When selling to a non-owner, taxes will be relevant to the buyer (transfer taxes) and seller (capital gains taxes). One tax planning strategy here is simple – time the transaction when conditions are favorable. This means accelerating or delaying the transaction (if possible) to avoid entering into a higher tax bracket, or, when transfer tax provisions would be more favorable, as they are highly time-dependent and are altered frequently.
It’s also important to specify, in great detail, what is included in the company’s sale, and what isn’t. Capital gains and transfer taxes are derived from the company’s valuation – so including or excluding certain assets may provide a more favorable tax outcome.
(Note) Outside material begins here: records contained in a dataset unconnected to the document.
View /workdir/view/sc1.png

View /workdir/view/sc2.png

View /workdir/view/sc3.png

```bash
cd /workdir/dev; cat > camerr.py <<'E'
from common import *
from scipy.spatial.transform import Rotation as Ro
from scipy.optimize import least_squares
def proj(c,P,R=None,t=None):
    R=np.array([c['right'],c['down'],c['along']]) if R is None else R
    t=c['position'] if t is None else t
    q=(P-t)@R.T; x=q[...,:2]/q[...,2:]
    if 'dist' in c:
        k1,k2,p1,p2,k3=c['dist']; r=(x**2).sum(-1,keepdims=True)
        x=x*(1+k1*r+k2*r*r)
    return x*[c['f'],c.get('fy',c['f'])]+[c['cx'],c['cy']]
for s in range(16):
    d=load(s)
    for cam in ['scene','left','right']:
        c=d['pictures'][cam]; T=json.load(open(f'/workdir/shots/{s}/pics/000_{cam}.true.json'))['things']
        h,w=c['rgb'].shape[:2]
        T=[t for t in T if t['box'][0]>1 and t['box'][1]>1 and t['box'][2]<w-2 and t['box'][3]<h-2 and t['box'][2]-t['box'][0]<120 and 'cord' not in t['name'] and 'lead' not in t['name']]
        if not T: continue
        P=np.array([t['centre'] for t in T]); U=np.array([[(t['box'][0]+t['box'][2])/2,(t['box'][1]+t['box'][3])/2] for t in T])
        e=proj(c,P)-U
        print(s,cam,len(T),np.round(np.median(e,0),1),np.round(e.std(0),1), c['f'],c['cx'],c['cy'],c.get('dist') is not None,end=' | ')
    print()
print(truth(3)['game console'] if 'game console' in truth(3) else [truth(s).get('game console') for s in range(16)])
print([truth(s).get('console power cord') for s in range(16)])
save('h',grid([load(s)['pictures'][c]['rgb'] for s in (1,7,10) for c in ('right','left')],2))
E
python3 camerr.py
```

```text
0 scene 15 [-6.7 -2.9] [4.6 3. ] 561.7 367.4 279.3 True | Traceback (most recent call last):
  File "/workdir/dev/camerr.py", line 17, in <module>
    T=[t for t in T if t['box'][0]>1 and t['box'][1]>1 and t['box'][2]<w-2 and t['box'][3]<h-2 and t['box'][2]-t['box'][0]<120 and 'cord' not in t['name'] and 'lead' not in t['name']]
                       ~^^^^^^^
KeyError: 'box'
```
Another way to plan business succession is to establish an employee stock owners plan (ESOP). ESOPs allow business owners to gradually transfer ownership to employees while cashing out. They also provide unique tax-saving benefits to owners. However, they are complex to set up and many provisions apply, so consult with the tax planning professionals first.
Business Succession Tax Planning Services May Reduce Your Tax Bill When Selling a Business or Transferring Ownership
Business succession comes with significant tax liabilities, but tax planning professionals can reduce their impact. Whether you’re transferring ownership to family members, developing a plan among partners, selling to a third party or establishing an ESOP, the tax planning professionals will provide the expertise and guidance need to optimize your tax position during business succession.